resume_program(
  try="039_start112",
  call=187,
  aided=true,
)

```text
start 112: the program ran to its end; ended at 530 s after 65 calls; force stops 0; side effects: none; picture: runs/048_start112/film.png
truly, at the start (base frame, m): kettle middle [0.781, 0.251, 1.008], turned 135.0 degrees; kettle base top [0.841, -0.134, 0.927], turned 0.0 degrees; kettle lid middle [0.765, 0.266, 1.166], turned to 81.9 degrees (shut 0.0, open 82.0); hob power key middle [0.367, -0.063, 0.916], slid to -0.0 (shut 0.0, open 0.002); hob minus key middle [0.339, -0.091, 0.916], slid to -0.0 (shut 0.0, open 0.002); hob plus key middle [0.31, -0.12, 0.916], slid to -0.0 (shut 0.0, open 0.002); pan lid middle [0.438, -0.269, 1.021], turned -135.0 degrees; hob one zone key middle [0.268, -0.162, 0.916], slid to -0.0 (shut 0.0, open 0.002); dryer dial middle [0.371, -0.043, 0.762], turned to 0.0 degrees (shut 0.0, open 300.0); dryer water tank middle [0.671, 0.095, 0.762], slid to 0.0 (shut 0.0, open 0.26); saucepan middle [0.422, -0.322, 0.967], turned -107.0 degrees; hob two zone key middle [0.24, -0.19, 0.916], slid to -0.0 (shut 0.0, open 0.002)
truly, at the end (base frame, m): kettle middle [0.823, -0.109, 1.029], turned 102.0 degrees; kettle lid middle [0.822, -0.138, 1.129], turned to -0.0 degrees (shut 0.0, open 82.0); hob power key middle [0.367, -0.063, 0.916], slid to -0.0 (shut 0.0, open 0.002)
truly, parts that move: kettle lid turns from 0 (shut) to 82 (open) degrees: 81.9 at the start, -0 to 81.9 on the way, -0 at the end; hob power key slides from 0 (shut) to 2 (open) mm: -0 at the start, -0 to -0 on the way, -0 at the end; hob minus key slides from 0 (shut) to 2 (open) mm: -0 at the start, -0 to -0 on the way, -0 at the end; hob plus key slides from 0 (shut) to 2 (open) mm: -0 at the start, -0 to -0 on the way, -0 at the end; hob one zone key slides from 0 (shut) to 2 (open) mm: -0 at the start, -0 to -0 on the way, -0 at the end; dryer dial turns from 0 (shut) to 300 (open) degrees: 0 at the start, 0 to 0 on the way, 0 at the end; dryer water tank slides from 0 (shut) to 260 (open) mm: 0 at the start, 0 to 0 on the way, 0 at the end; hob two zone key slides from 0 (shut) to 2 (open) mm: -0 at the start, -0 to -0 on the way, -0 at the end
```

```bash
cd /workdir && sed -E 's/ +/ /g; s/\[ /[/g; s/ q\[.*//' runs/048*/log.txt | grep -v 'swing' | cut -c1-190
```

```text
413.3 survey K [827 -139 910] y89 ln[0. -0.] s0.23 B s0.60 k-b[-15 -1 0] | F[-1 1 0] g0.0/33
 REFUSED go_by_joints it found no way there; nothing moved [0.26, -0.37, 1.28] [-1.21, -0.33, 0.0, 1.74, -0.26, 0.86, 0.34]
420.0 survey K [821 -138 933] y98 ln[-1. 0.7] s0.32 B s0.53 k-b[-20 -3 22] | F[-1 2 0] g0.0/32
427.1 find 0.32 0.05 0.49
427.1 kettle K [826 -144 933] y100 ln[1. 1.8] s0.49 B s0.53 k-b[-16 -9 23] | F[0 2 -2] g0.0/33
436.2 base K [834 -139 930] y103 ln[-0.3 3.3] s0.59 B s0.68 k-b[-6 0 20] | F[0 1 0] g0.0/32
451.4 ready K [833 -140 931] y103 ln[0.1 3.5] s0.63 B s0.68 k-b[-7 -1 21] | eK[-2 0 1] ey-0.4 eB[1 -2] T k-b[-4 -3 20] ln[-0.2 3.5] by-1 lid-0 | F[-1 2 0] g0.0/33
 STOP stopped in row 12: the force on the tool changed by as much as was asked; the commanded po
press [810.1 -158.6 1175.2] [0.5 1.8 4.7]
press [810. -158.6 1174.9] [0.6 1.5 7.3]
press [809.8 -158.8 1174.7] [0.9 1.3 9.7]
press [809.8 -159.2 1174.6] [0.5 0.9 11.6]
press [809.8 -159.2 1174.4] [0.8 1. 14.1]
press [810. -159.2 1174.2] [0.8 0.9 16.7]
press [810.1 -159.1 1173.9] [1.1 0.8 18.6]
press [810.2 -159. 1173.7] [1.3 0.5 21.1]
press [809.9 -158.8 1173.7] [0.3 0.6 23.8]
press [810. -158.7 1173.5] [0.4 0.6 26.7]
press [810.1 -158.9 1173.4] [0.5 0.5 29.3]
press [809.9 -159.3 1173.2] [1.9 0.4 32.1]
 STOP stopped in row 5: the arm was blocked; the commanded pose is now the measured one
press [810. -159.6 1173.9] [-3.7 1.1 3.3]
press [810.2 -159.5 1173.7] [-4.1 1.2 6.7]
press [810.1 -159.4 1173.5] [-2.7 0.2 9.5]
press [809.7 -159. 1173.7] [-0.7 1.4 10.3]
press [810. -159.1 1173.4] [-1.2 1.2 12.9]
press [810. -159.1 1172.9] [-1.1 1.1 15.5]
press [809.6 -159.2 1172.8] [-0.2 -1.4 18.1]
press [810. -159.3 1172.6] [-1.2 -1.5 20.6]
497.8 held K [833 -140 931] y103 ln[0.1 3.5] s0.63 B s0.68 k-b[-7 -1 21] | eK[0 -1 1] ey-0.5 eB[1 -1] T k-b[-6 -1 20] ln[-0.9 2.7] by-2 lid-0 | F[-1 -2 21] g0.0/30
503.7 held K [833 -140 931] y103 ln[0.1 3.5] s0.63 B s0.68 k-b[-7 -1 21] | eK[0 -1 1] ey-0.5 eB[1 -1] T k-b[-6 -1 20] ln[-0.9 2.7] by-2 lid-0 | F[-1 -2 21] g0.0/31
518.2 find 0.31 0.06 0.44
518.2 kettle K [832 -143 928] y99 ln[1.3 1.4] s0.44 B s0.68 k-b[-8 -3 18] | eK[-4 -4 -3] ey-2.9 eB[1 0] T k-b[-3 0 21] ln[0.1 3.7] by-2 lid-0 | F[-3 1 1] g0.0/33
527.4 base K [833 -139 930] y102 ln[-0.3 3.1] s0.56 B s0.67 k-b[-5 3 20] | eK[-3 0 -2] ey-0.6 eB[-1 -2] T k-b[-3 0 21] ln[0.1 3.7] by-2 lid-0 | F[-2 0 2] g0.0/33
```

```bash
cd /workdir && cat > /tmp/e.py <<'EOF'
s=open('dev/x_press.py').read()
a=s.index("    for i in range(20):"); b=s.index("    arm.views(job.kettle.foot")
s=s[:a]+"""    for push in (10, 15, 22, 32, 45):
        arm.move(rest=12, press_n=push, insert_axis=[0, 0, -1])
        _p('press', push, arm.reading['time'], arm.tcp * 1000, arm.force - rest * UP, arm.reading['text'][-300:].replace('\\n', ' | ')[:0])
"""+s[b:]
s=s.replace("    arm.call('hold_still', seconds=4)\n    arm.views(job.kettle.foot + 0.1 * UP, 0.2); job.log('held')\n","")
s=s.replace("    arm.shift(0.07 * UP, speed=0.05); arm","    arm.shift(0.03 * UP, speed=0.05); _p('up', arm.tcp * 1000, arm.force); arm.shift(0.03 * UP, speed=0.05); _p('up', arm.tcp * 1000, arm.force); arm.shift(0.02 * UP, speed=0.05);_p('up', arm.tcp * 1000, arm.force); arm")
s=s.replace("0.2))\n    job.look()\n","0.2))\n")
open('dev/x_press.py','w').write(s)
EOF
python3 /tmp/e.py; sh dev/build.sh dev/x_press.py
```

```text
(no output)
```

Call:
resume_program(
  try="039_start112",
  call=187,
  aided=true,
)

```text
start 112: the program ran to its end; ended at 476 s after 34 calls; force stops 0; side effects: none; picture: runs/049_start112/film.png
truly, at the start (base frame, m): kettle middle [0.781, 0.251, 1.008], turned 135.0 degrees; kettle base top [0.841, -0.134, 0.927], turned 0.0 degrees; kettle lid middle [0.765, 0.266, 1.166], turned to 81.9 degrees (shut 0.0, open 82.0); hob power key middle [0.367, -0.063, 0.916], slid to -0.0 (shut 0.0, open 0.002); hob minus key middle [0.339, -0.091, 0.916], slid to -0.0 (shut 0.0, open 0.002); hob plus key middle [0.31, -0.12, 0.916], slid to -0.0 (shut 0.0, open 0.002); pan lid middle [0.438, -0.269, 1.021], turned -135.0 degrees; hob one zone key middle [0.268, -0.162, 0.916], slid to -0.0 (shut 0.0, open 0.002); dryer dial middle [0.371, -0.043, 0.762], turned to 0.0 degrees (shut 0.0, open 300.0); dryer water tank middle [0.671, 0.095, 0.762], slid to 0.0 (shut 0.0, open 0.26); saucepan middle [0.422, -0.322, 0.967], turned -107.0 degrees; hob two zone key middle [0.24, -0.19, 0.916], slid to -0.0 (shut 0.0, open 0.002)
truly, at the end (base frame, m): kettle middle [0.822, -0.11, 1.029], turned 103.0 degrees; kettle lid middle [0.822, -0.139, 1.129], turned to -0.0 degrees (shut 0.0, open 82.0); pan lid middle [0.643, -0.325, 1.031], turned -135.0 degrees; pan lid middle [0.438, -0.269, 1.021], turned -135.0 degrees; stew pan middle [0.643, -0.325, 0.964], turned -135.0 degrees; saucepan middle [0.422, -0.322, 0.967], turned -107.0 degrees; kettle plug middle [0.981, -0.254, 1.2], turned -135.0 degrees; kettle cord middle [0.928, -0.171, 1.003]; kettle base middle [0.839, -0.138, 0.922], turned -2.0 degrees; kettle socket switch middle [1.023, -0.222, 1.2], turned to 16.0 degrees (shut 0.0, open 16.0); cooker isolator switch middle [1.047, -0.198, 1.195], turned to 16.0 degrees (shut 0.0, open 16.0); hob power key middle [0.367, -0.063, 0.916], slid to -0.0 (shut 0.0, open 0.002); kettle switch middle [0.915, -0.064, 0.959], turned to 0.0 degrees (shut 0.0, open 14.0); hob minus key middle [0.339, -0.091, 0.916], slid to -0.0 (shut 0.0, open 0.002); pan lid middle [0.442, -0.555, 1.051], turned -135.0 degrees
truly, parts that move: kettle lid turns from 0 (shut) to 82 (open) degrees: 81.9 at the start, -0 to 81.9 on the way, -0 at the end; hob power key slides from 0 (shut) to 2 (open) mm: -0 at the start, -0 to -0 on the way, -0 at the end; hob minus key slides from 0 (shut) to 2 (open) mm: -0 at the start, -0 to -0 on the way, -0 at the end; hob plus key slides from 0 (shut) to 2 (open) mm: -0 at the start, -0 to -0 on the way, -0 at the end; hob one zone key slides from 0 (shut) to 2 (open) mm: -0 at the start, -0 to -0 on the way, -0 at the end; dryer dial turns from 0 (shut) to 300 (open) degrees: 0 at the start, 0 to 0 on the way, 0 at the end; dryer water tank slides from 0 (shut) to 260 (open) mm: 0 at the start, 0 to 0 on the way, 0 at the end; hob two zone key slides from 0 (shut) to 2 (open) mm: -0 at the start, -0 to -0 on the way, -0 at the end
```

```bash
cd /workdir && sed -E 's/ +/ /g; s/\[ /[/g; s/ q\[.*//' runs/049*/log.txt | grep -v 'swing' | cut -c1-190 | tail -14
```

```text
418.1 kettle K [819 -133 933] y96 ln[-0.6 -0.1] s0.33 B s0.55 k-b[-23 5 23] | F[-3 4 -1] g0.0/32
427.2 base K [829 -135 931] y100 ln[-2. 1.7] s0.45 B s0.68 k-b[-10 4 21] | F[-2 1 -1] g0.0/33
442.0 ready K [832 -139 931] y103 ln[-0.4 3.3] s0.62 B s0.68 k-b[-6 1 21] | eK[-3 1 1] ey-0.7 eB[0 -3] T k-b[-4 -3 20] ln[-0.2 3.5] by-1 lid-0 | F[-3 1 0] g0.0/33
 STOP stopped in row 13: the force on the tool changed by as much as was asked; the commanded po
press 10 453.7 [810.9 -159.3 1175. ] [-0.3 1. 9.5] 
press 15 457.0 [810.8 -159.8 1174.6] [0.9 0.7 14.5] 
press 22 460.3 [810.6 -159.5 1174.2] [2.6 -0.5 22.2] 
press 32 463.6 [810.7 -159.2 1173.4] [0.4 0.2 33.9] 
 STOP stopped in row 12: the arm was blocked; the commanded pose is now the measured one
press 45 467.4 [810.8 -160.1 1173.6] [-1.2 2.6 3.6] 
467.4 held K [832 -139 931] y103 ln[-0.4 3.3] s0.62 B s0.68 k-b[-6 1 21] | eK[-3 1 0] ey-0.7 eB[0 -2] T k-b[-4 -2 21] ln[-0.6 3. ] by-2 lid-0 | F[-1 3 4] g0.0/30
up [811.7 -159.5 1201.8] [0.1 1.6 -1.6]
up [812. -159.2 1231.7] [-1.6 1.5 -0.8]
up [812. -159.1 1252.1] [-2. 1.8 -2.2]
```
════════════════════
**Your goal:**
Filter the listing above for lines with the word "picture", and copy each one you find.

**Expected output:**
start 112: the program ran to its end; ended at 530 s after 65 calls; force stops 0; side effects: none; picture: runs/048_start112/film.png
start 112: the program ran to its end; ended at 476 s after 34 calls; force stops 0; side effects: none; picture: runs/049_start112/film.png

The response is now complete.